Joy, skepticism at immigration policy shift
June 15, 2012
Jose Luis Zelaya shed tears of joy Friday morning.
“It’s just insane,” the graduate student at Texas A&M University said. “I’ve been working on this for six years. It is just overwhelming.”
Zelaya was electrified by news that the Obama administration would stop deporting illegal immigrants who entered the United States as children if they met certain requirements.
Zelaya came to the United States illegally from Honduras at age 14 to find his mother, who was already in the country, he said.
Without the change announced Friday, he couldn’t get a job to help pay for school – Zelaya, 25, is pursuing a master’s degree in education with hopes of earning a doctorate and teaching middle school. He also couldn’t consider the job offers that presented themselves. The uncertainty over what loomed after graduation spooked him.
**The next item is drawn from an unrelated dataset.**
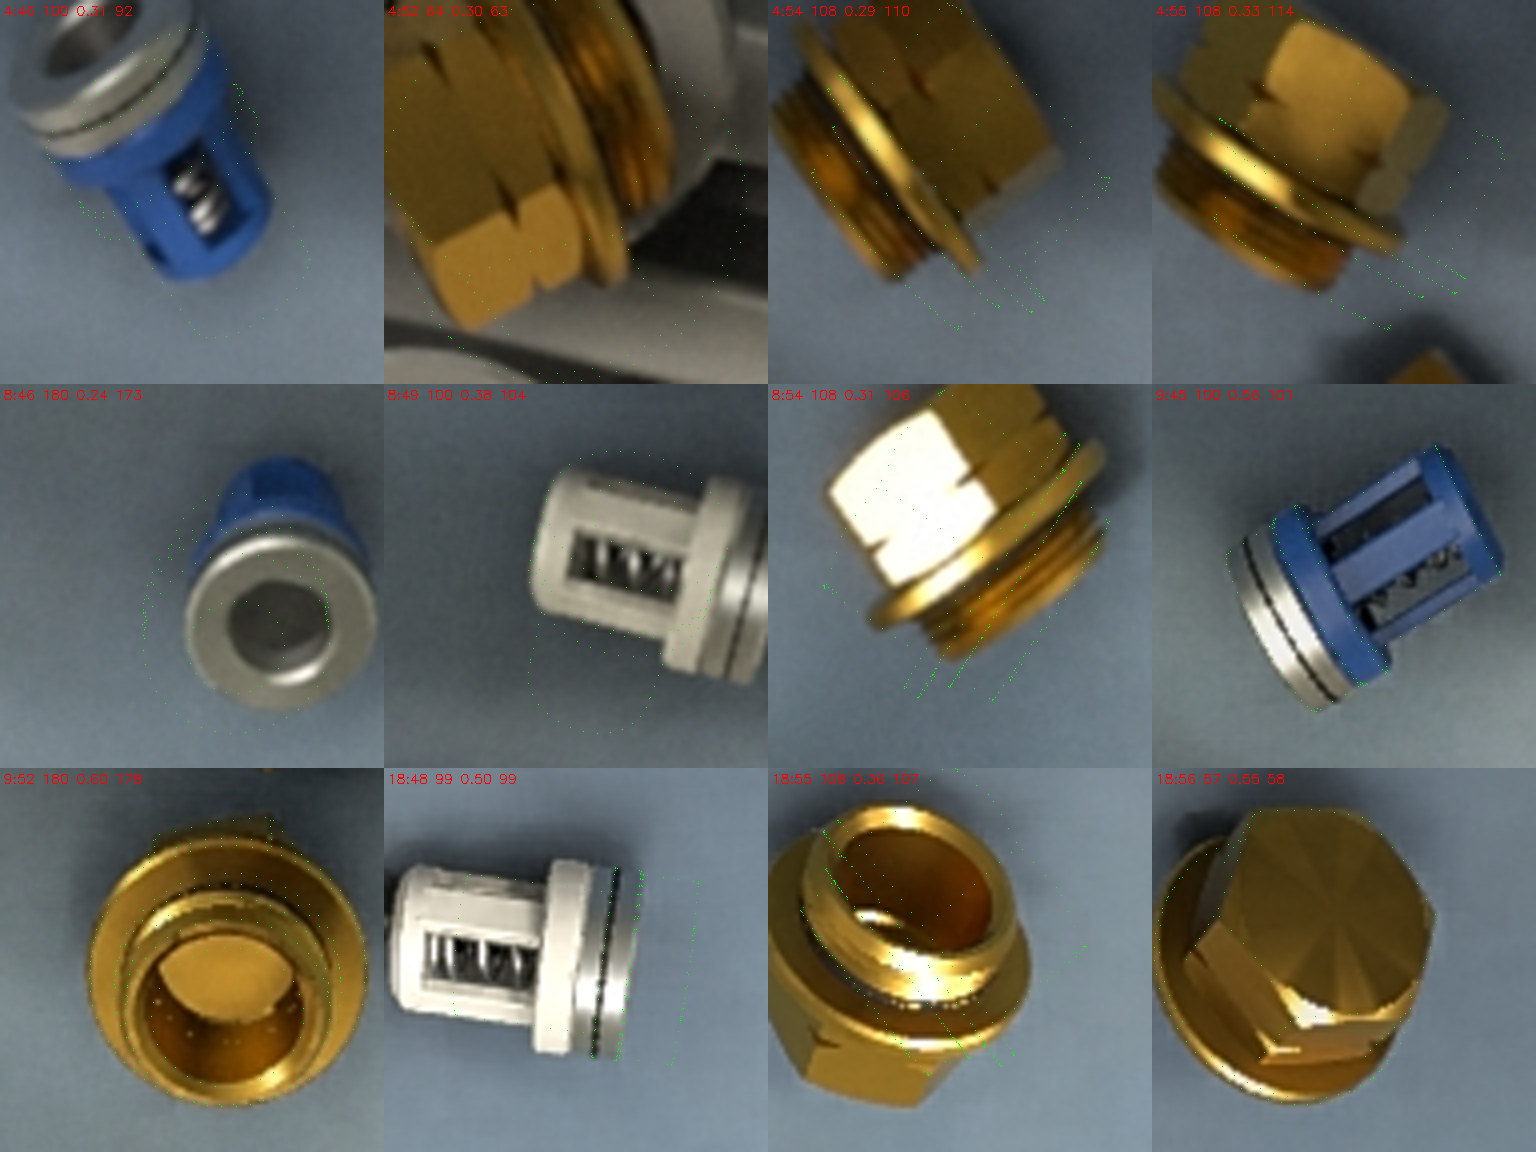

“Now maybe I will be able to work without being afraid that someone may deport me,” he said. “There is no fear anymore.”
News of the change raced around the country, buoying the spirits of immigrants and immigrant advocates who have campaigned for such a change for more than 10 years.
“I’m definitely speechless,” said Pedro Ramirez, a recent graduate of Fresno State University who was student body president when he admitted he was in the country illegally.
“It gives us a chance to show the American people that we’re not here to use your tax dollars, we’re not here to take your jobs, we’re here to contribute.”
Not everyone viewed the change with such enthusiasm.
“This is a classic Barack Obama move of choosing politics over leadership,” Sen. Lindsey Graham, R-South Carolina, said on Twitter. “This decision avoids dealing with Congress and the American people instead of fixing a broken immigration system once and for all.”
Rep. Lamar Smith, R-Texas, said the decision would invite fraud and hurt unemployed Americans.
“President Obama’s decision to grant amnesty to potentially millions of illegal immigrants is a breach of faith with the American people,” said Smith, chairman of the House Judiciary Committee.
Under the new directives, those who were brought into the country illegally before the age of 16 and are not criminals, among other requirements, are eligible to receive deferred action for two years, and will be eligible to apply for work authorization.
“It’s a step in the right direction,” Ramirez said, though he characterized it as a “band-aid deal.”
“It’s not the solution, it’s a temporary fix. But it implements part of the key focal points of the DREAM Act.”
The Development, Relief and Education for Alien Minors — or DREAM — Act, would create a path to citizenship for immigrants who entered the United States illegally as children under the age of 16 and have lived in the United States for at least five years, obtained a high school or General Education Development diploma, and demonstrated “good moral character,” the White House said.
Efforts to pass the DREAM Act in Congress have failed.
Laura Vazquez, spokeswoman for the National Council of La Raza said the Obama Administration is within its authority to enforce the change.
“This is a legitimate use of the tools that the administration has to focus on their immigration enforcement resources,” she said. “In light of the congressional inaction on immigration reform, this is the right step for the administration to take at this time.”